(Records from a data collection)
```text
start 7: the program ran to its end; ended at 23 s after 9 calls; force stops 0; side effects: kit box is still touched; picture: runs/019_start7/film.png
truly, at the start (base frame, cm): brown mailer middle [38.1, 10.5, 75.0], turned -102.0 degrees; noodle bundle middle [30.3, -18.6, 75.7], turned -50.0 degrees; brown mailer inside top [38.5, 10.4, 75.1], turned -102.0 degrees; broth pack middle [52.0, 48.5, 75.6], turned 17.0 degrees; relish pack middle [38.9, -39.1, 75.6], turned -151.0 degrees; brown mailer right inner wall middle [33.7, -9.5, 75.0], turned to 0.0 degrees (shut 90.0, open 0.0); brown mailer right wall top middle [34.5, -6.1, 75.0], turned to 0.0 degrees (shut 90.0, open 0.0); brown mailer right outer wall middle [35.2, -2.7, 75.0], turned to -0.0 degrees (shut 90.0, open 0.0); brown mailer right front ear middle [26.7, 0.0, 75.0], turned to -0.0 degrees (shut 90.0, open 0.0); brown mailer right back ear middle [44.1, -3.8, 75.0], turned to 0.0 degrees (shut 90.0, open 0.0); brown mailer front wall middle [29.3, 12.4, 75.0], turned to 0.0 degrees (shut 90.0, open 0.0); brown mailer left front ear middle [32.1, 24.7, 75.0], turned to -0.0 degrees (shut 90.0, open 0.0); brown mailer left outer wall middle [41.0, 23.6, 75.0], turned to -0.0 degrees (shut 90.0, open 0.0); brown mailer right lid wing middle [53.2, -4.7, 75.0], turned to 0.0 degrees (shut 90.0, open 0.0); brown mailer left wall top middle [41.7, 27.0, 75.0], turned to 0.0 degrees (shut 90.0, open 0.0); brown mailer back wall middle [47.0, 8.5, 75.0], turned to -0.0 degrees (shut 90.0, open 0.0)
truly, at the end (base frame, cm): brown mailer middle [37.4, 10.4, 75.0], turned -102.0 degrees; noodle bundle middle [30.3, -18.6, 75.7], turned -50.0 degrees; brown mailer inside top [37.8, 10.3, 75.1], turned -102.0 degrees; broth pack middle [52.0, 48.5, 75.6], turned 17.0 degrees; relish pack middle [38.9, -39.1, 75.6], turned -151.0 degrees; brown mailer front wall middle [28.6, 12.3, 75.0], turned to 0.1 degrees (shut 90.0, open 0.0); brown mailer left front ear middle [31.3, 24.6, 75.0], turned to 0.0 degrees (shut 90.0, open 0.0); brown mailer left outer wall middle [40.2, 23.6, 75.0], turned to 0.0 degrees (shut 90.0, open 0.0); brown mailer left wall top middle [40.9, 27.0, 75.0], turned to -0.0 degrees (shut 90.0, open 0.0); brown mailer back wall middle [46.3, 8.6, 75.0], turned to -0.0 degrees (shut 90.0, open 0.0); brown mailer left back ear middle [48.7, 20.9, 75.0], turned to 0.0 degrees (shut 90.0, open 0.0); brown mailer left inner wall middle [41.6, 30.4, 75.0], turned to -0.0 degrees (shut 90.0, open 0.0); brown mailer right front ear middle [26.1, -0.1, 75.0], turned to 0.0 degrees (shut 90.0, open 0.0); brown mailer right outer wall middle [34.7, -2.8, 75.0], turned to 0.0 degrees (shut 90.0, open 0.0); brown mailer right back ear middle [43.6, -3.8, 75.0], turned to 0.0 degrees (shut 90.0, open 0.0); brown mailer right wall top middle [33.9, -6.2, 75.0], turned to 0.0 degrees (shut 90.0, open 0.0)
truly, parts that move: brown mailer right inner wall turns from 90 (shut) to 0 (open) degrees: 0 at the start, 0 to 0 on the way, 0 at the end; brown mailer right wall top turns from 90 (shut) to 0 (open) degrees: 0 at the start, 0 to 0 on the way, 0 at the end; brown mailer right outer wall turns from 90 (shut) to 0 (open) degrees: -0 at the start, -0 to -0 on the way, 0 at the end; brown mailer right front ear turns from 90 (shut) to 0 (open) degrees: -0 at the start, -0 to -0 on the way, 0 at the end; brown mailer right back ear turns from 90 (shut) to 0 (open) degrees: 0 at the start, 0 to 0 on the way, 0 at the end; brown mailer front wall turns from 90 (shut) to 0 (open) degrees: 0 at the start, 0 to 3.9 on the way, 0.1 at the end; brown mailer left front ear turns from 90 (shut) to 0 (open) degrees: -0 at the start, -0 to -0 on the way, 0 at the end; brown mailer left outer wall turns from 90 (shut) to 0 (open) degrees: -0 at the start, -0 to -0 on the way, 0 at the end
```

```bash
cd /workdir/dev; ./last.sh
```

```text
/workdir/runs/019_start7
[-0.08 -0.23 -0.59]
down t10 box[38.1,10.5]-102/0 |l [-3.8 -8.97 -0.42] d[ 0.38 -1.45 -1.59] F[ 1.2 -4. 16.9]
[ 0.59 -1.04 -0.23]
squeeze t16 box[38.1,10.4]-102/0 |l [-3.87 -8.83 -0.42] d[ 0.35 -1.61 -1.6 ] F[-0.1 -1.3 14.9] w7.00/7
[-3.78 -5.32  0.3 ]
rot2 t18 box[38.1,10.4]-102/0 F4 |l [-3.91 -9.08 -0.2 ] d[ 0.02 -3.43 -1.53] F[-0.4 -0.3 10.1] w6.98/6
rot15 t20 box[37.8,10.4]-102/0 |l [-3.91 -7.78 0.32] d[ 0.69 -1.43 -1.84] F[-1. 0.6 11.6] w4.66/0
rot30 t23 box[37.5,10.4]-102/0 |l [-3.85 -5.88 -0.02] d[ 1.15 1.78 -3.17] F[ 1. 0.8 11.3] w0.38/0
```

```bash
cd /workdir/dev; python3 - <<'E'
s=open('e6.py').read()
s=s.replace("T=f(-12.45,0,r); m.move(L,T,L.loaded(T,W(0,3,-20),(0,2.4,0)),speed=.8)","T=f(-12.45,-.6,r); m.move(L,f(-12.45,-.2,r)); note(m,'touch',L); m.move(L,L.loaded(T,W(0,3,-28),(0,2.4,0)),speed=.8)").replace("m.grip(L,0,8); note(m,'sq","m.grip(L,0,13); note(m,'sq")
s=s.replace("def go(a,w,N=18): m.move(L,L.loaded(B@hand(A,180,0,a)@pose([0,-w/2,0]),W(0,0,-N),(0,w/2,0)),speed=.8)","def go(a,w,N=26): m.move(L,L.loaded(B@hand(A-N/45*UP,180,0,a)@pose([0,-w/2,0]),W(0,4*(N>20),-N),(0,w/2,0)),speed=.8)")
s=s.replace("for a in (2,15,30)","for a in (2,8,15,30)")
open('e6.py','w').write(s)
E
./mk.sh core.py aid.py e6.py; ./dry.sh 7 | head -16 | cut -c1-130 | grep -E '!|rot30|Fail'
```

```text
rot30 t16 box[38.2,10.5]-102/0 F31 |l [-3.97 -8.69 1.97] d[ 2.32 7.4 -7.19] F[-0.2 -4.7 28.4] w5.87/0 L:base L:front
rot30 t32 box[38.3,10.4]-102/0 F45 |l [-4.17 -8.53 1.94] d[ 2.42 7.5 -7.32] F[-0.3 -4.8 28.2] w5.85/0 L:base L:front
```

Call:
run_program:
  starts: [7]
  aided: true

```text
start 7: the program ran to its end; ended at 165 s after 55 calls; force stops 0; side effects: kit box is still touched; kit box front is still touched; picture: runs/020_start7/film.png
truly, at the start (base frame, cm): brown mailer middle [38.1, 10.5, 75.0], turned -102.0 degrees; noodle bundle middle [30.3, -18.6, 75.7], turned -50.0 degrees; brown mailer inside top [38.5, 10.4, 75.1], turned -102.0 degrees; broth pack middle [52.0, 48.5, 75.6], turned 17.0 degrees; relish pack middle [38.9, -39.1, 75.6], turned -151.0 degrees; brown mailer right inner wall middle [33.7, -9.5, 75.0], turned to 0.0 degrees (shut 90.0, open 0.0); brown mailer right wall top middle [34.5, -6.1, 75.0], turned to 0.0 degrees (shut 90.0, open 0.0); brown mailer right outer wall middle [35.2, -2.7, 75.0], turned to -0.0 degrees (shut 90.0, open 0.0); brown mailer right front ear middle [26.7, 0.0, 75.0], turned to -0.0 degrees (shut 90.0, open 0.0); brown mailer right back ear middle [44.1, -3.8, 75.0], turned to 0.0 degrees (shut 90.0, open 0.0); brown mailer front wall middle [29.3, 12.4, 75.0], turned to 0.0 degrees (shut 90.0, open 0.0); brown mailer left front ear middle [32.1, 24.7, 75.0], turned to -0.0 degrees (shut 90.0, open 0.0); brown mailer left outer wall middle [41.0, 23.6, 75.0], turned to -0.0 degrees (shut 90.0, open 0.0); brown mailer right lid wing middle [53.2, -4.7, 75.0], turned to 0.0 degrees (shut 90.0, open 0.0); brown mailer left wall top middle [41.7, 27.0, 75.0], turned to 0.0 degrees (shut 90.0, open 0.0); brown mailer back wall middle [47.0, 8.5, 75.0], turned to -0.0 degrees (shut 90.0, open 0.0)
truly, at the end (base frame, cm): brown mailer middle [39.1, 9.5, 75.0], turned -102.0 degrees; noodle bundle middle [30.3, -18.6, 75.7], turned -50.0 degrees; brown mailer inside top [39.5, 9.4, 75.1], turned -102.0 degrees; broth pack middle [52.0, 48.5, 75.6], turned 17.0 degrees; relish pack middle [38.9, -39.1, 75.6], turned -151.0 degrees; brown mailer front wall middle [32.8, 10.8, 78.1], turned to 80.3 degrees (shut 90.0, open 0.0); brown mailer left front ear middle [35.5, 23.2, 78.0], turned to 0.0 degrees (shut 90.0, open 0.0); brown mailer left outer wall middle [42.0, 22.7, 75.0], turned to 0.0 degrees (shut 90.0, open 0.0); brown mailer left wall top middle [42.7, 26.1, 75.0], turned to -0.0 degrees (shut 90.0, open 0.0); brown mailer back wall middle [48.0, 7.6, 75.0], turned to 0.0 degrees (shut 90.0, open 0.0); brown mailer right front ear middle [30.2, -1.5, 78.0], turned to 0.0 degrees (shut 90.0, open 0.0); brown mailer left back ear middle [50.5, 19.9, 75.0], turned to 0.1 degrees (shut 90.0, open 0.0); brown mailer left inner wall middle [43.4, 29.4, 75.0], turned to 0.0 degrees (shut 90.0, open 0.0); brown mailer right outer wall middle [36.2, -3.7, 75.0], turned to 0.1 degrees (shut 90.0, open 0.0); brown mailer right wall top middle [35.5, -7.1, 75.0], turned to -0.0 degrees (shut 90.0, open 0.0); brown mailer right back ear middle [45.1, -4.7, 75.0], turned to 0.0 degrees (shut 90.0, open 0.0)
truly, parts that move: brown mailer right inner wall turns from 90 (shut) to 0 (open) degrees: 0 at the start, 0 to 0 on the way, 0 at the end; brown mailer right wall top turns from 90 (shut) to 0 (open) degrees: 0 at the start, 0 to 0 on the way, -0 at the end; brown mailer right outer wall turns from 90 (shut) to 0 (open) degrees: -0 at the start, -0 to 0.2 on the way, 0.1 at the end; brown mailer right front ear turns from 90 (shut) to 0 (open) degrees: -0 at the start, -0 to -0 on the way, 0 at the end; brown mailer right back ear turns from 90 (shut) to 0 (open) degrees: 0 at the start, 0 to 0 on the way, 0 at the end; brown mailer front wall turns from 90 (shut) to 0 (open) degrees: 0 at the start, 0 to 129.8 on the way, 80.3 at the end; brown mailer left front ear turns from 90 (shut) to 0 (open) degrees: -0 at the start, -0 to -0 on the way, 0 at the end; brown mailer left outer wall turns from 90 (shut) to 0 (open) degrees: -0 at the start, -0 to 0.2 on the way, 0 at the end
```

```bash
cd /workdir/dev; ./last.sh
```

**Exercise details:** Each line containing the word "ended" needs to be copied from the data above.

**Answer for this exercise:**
start 7: the program ran to its end; ended at 23 s after 9 calls; force stops 0; side effects: kit box is still touched; picture: runs/019_start7/film.png
start 7: the program ran to its end; ended at 165 s after 55 calls; force stops 0; side effects: kit box is still touched; kit box front is still touched; picture: runs/020_start7/film.png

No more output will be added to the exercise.